Des équipes du laboratoire Bioénergétique et ingénierie des protéines (BIP), du laboratoire de chimie bactérienne (LCB, CNRS/Aix-Marseille Université) et de l’ITQB à Lisbonne ont utilisé une méthode cinétique basée sur des mesures d'électrochimie et développée au BIP pour mesurer l’activité de l’enzyme formiate déshydrogénase et clarifier plusieurs questions liées à son mécanisme catalytique. La première concerne la molécule sur laquelle l'enzyme agit, et qu’on appelle substrat:  s’agit-il du CO2 ou du bicarbonate, la forme la plus abondante du CO2 dans des conditions physiologiques ? La preuve que le substrat est bien le CO2 a été apportée par des expériences de mesures d'activité électrochimique résolues en temps réel en suivant l’équilibration lente du rapport CO2/bicarbonate.

La seconde question concerne le cycle catalytique. L'analyse de la façon dont l'activité enzymatique dépend des différents paramètres expérimentaux (concentration en CO2, acidité et potentiel d'électrode) a permis de déterminer l'enchaînement des étapes du cycle catalytique et trancher parmi les hypothèses rencontrées dans la littérature.
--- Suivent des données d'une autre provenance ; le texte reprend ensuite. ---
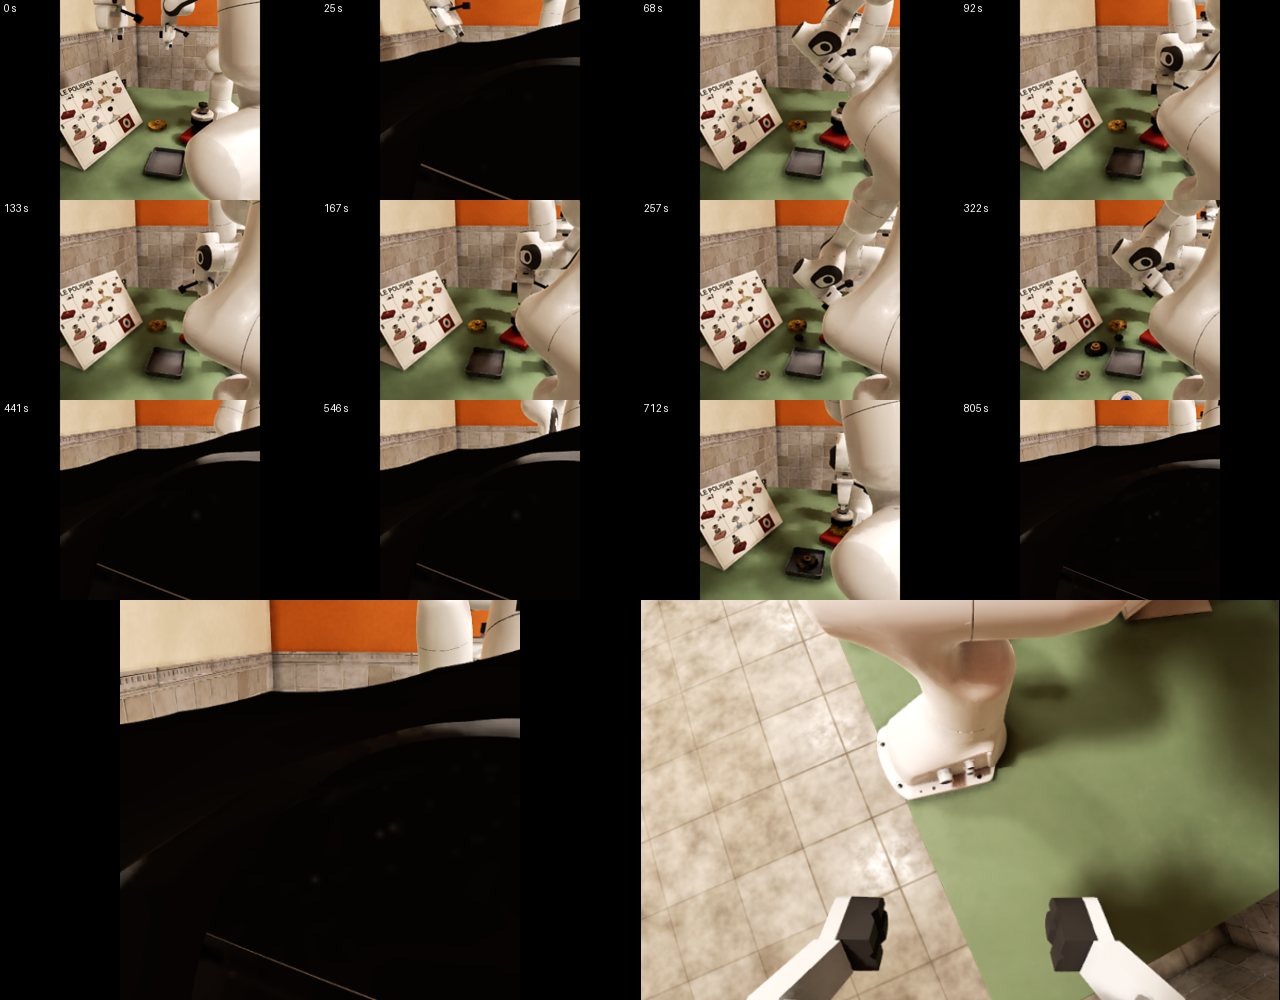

L’excellente résolution temporelle et le contrôle sur l'état de l'enzyme sont les principaux avantages de la mesure d'activité enzymatique par électrochimie utilisée ici. Ces résultats, à retrouver dans la revue Angewandte Chemie Int. Ed., apportent des éléments clefs dont la chimie pourrait s’inspirer pour valoriser le CO2 atmosphérique.

 
 
 
 
 
 
 
 
 
 
 
 
 
 
 
Structure du site actif de la formiate déshydrogénase de D. vulgaris montrant une sphère de coordination du tungstène (bleu) complètement saturée, ce qui empêche la coordination directe du formiate.© Vincent Fourmond
 

Références

Formate dehydrogenases reduce CO2 rather than HCO3–: an electrochemical demonstration
Marta Meneghello, Ana Rita Oliveira, Aurore Jacq-Bailly, Inês A. C. Pereira, Christophe Léger & Vincent Fourmond, Angewandte Chemie Int. Ed. 2021

doi: 10.1002/anie.202101167 [Author version on HAL]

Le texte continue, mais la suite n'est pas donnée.